Changements climatiques obligent, l’eau est en passe de devenir un futur or bleu. De grands groupes comme Nestlé ou Danone achètent les sources mondiales à tour de bras. Outre le non-sens écologique de mettre l’eau en bouteille, on peut s’interroger sur la main mise d’une ressource indispensable à la vie.

Le Conseil Mondial de l’Eau (The World Water Council) a défini officiellement l’eau comme étant un « besoin essentiel » pour l’homme lors du second Forum Mondial de l’Eau à la Haye en 2000.

Le marché de l’or bleu

Pour autant, l’humanité est en passe de se faire confisquer cette ressource vitale par de grands groupes.

Boursier.com titrait encore le 16/04/2007 « Nestlé : l’eau indienne dans le collimateur ? » : « l’entreprise suisse s’intéresse à Mount Everest Water, un producteur local d’eau minérale. Cette société est une petite cible pour un groupe tel que Nestlé (moins de 50 Millions de Dollars de chiffre d’affaires l’année dernière), mais elle évolue sur un marché appelé à devenir stratégique »

C’est un fait, Nestlé, Danone et d’autres et s’intéressent à l’eau et rêvent d’en contrôler le marché. Lors du lancement de certaines marques, ces groupes n’hésitent pas à :
-   décrédibiliser les institutions publiques chargées du traitement et de la distribution de l’eau alors qu’elles n’ont pas ou peu de « budget com » pour se défendre et rétablir la vérité,
-   entretenir les idées préconçues sur l’eau du robinet (mauvais gout, présence de chlore, plomb ou de nitrates, etc...).

La gabegie de l’eau minérale en bouteilles

Or la stagnation dans des bouteilles en plastique due aux délais de consommation allongés par le transport et le stockage dégrade la qualité de l’eau.

Une bouteille ouverte depuis plusieurs jours représente un danger pour la consommation, contrairement à l’eau sans cesse renouvelée du robinet.

Enfin, c’est un non-sens écologique de mettre de l’eau en bouteille au lieu de la transporter dans des tuyaux.

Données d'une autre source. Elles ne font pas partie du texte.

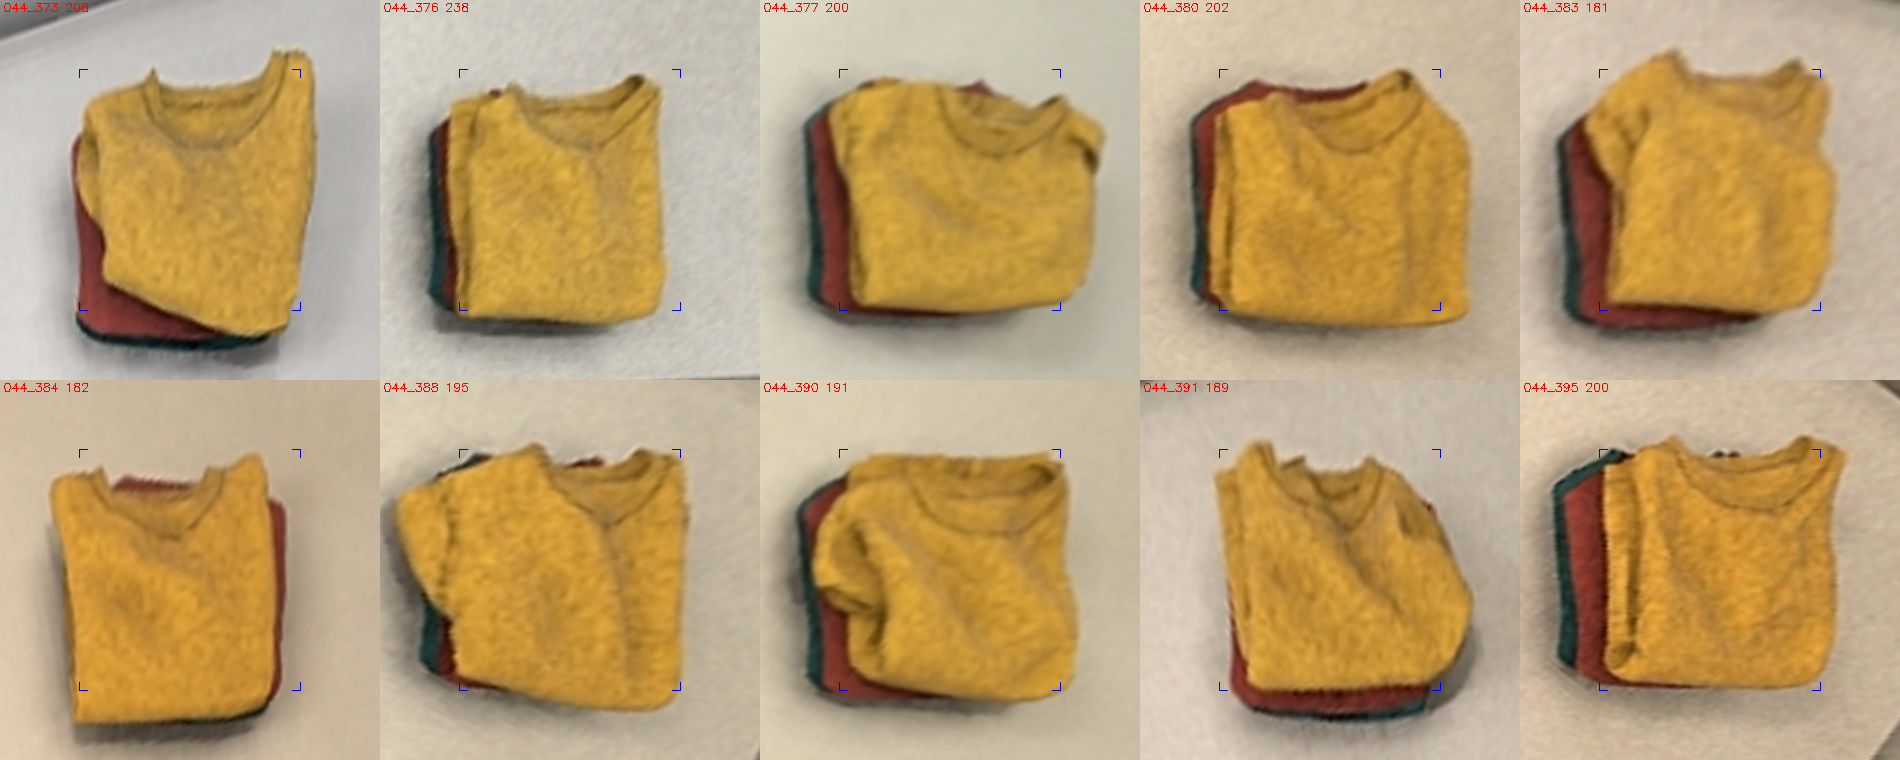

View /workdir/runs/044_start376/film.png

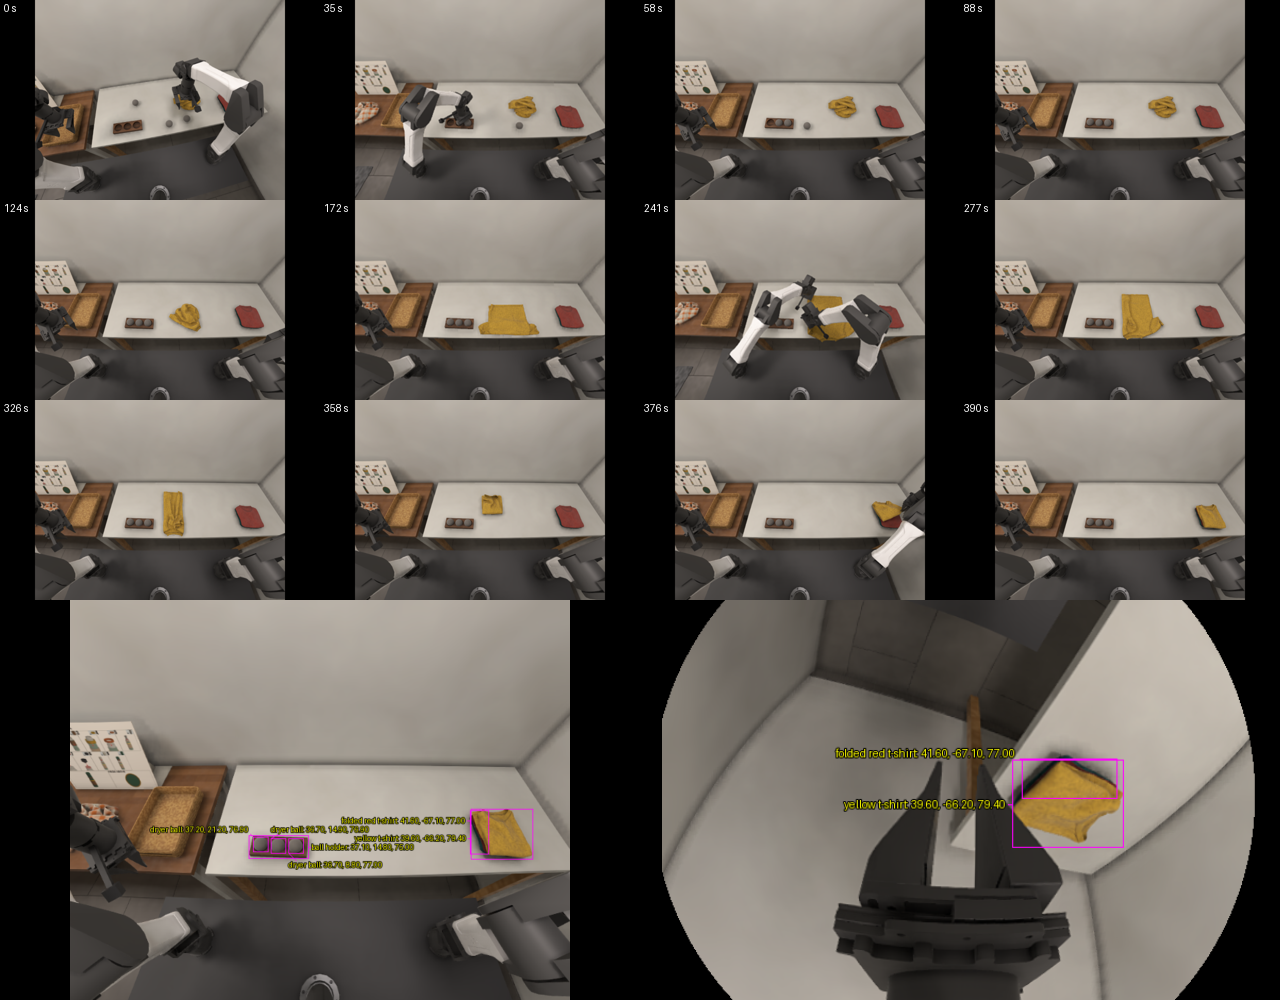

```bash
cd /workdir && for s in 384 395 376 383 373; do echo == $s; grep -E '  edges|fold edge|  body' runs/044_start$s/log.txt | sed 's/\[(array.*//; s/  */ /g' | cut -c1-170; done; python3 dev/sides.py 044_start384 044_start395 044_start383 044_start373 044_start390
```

Des tonnes d’emballages sont nécessaires et pas toujours bien recyclés, s’ajoutent à cela des kilomètres de transports souvent en camion.

A ce propos, « Initiative des Alpes » a décerné le « Prix des transports absurdes » à Nestlé Waters en 2003.

Nestlé préconise l’eau en bouteille pour contrer les problèmes d’hygiène dans les pays en voie de développement mais l’eau en bouteille est beaucoup trop chère pour cela. Et cette « initiative » décourage les autorités locales d’investir dans les réseaux de distribution.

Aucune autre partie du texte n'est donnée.